Printing the Photo Book

After considering several different printing options, Judie chose Walgreen’s. “Walgreens allowed me the most flexibility because I had an odd number of pages,” she explains. (Some printers, including some we recently reviewed in this article, allow additional pages on top of the standard 20-page book size.) The cost of printing each book was high because there were so many pages (about $75, she thinks), but Judie reduced that cost by using Walgreen’s coupons. In the end, it cost her about $300-400 to print one for each one of Jo’s grandchildren and great-grandchildren in our branch of the family.

“I wish I could have printed a few more, but the album is saved online, so I can print more,” Judie comments. “I can even prepay and send one to a Walgreen’s near someone’s location and they can just pick it up.”

Finally, Judie reassembled the original album contents into a new archival album. Her choice was top-of-the-line, with soft, archival pages and interleaving paper to put between the pages (so photos wouldn’t rub against facing page items when the album was closed).
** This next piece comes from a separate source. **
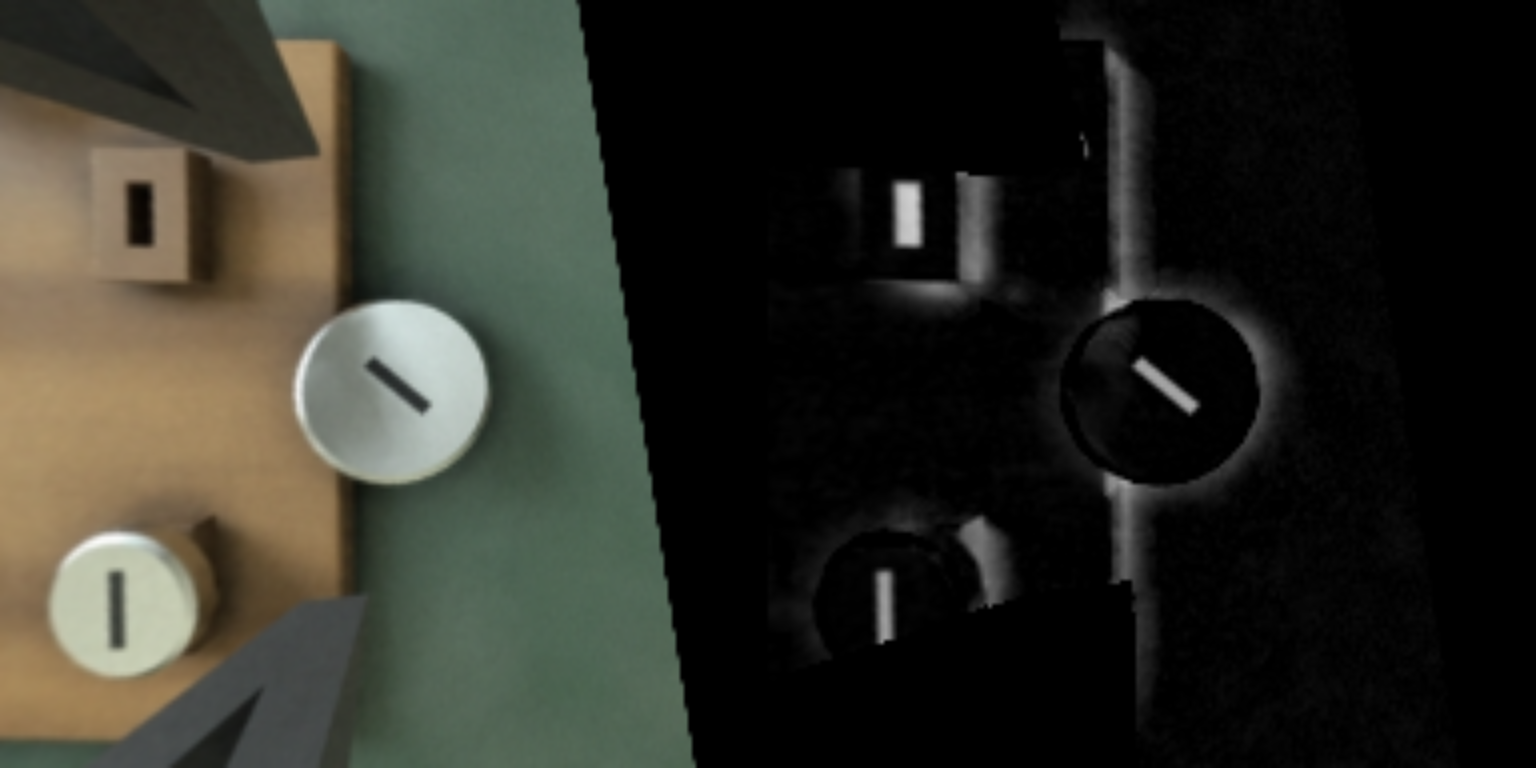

If she were to start the project again now, though, she’d look for an album with sturdier pages and use hinged adhesive strips instead of photo corners (the strips would secure images in place but still to permit the captions on the back to be read).

With each digital album, Judie included a note about why she did the project. Her desire was that we each have a better appreciation for our family’s roots. “Even if it means nothing to you now, I hope your grandchildren will stumble into it and want to see it,” she says. “Well, it means everything to me. It’s clear from Jo’s pictures that I look just like her—and I’m guessing we would be kindred spirits, too. I would have climbed on her brother’s Harley-Davidson motorcycle, too. In a hat.”